All of these strong indicators have led to the bottom of market being reached in many categories. Buyers and Sellers still ask me all of the time: Did we “hit the bottom?” After seeing the start of 2014 hitting solid numbers, it is easier to determine, and more and more submarkets have rebounded well off the bottom and some are even approaching historically high levels. There will still be sales in our marketplace that reflect a variety of desperate Sellers, including Short Sales and Bank Owned/REO properties that will continue to set the bar very low, and offer bargains for the deal hunters. The bottom of certain market segments has been found, and the rebound as already occurred in the entire market in the town of Telluride, Mountain Village Condominiums, Ski Ranches Homes and Lots, and the outlying homes on the Mesas, specifically, Iron Springs, Horsefly and Wilson Mesa. However, great recession pricing opportunities still exist in most Land segments and select homes and condominiums in Mountain Village.
Confidence from Buyers has increased for the first time in many years, because of these recent positive indicators that are somewhat sustained. We are now in a mixed real estate market with some Buyers concerned they missed the bottom, some in denial and still waiting for a bottom, while others want to enjoy the Telluride Lifestyle now and are willing to invest for the long haul. Personally
my business has seen the fluctuations in offers and sales where lowball offers are being ignored, others negotiated as high as possible and Buyers making offers at 2007 and 2008 pricing. It’s still a “box of chocolates” as Buyers attempt to purchase properties at unreasonable prices. The majority of strong Sellers who are not forced to sell and own a high level of equity in their Telluride property still result in a stalemate at the higher end of the pricing scale.
Buyers seem to want one of two things, which confirm our market conditions. The first is lifestyle and the historic town of Telluride provides an incredible lifestyle to enjoy for primary and second homeowners that no other locale can offer. Small, unique, authentic, luxurious, charming, funky, numerous resort amenities, festivals and culture, are just a few of the attributes. And people will pay a premium for this. The second is value. A luxurious Mountain Village trail side townhome at under $400 per square foot? A large acreage mesa timber frame home at $100 per square foot just thirty minutes to town? A large ski in/ski out on grade luxurious residence with big mountain range views at under $600 per square foot? These are all proven values that we have not seen in over a decade and sold this past year.
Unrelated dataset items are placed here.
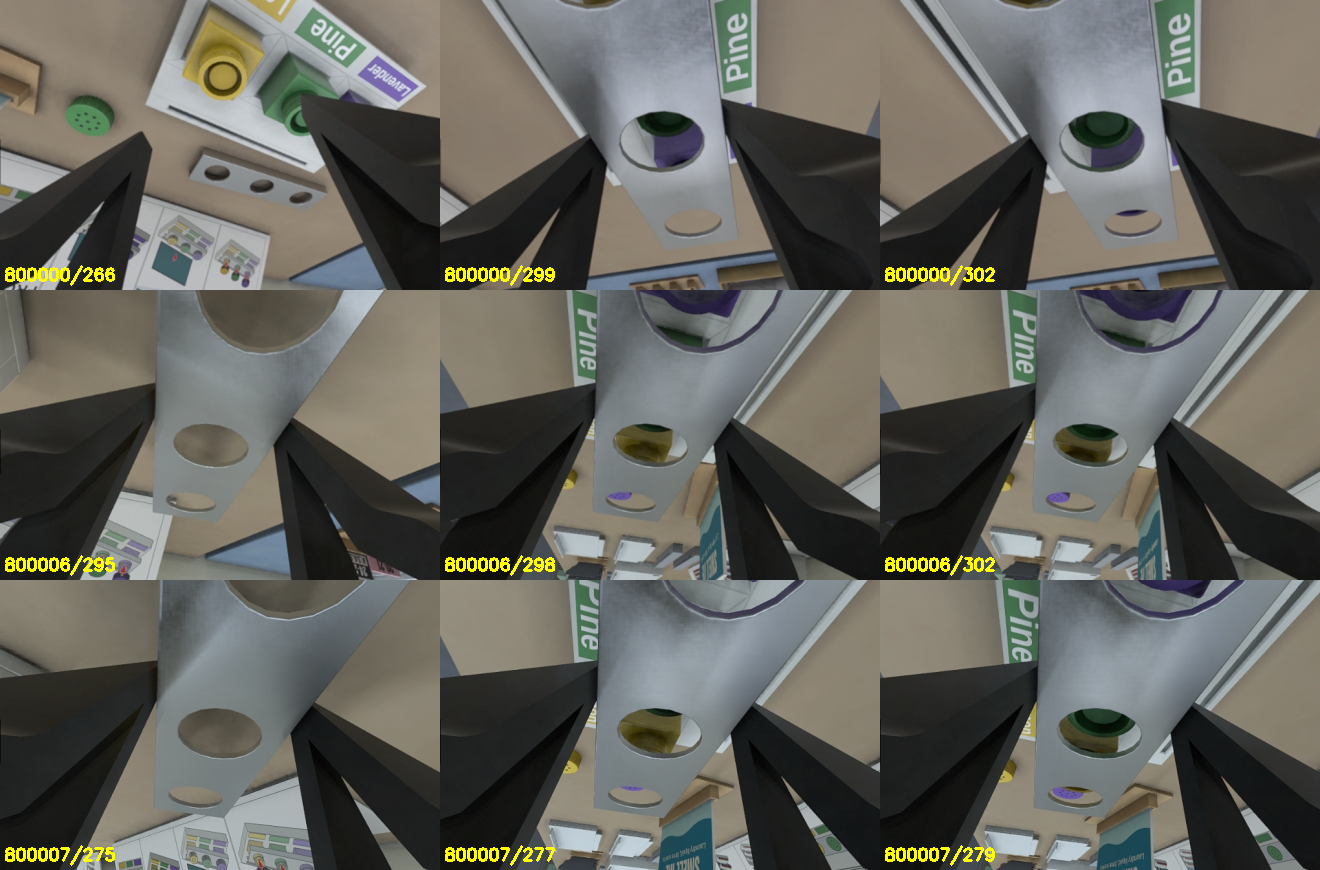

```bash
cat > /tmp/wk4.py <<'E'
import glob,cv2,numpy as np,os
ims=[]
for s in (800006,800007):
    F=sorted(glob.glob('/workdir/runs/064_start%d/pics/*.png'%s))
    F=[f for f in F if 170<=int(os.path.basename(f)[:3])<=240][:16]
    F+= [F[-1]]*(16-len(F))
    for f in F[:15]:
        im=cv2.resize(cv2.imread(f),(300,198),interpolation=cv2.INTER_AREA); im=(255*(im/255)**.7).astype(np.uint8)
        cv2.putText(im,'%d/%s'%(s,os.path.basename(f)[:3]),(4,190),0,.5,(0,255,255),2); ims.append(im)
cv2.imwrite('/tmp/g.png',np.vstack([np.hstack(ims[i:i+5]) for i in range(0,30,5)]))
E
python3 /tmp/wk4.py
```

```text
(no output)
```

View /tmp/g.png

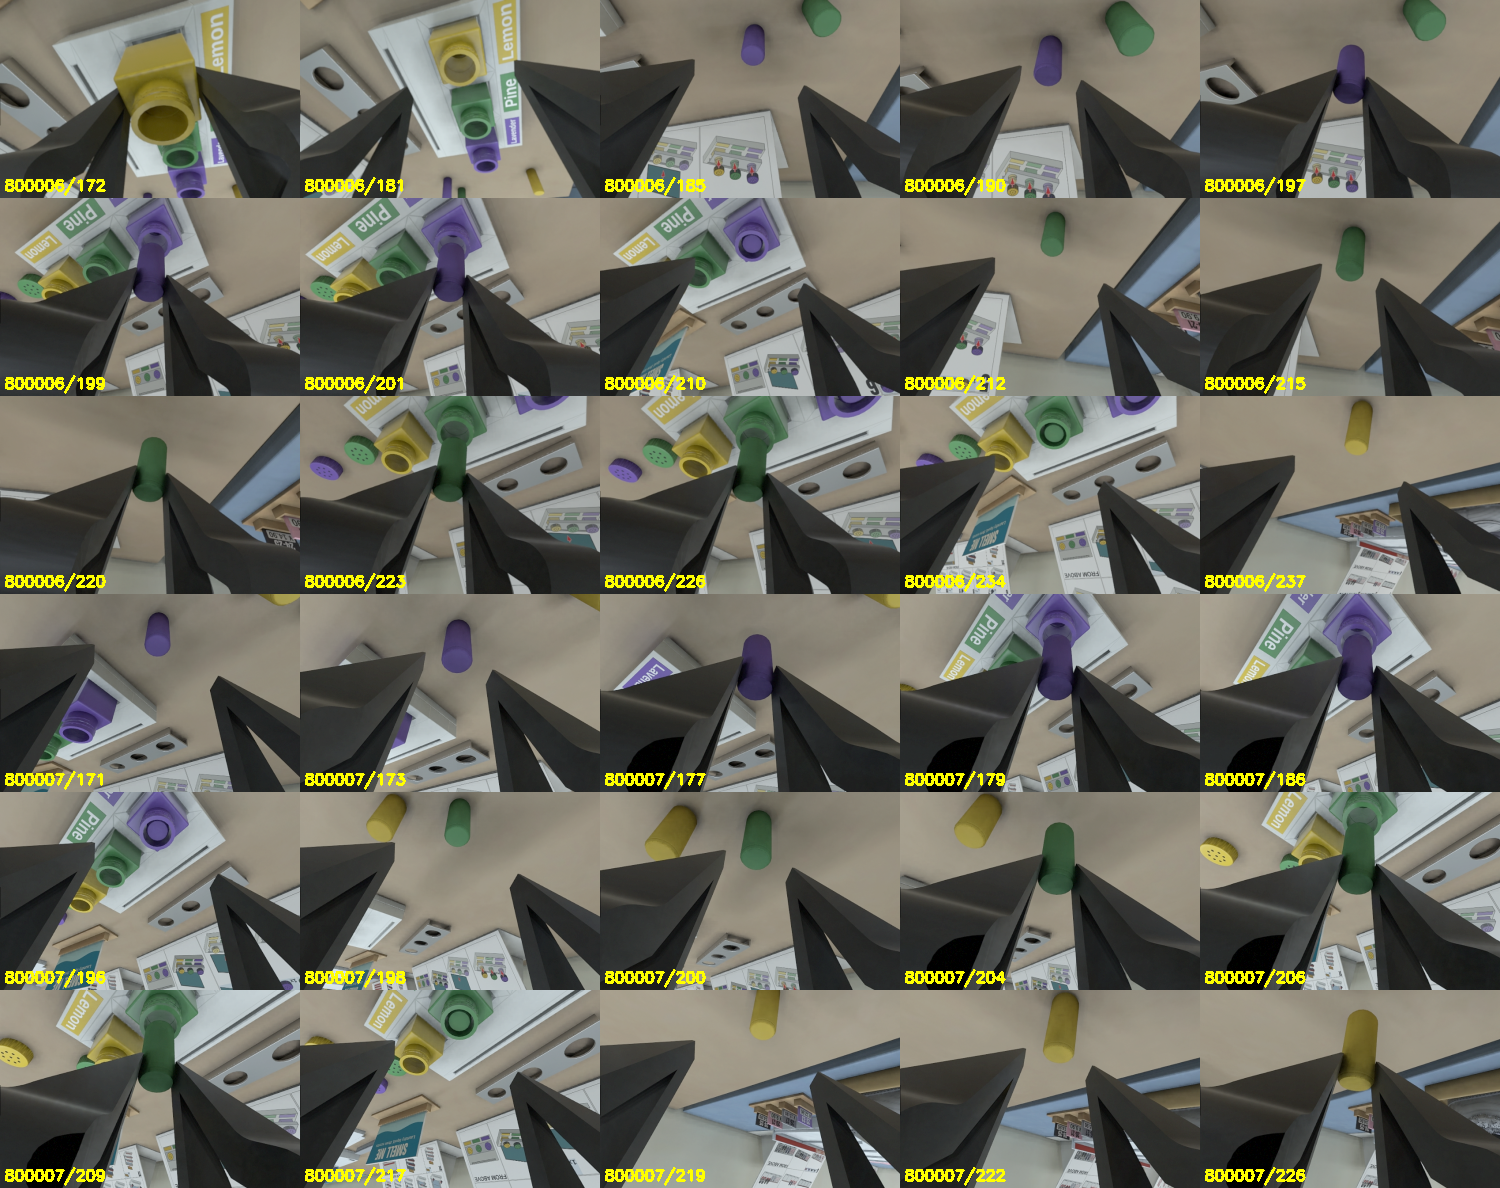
As you look at the Annual Dollar Volume and Number of Transactions in the past 10 years, one thing is evident. We are still well off the pace of 2004-2007, both in dollar volume and number of transactions. But, what markets that had steep real estate appreciation since the mid to late 1990’s did not fall into the same pattern?
The summary for both Buyers and Sellers is starting to change in a more positive direction for Sellers with less and less availability in excellent values. If a property has a high level of quality, uniqueness, desirable location, features and amenities, then Buyers have proven time and time again, that they will “step up” to pay top dollar. Buyers that are less picky, can still find deals out there at up to 40% off the high market times, but will sacrifice something for the inherent value, for example, a stripped bank owned sale, no ski access, high density complex or subdivision, quick cash closing, as well as many other factors.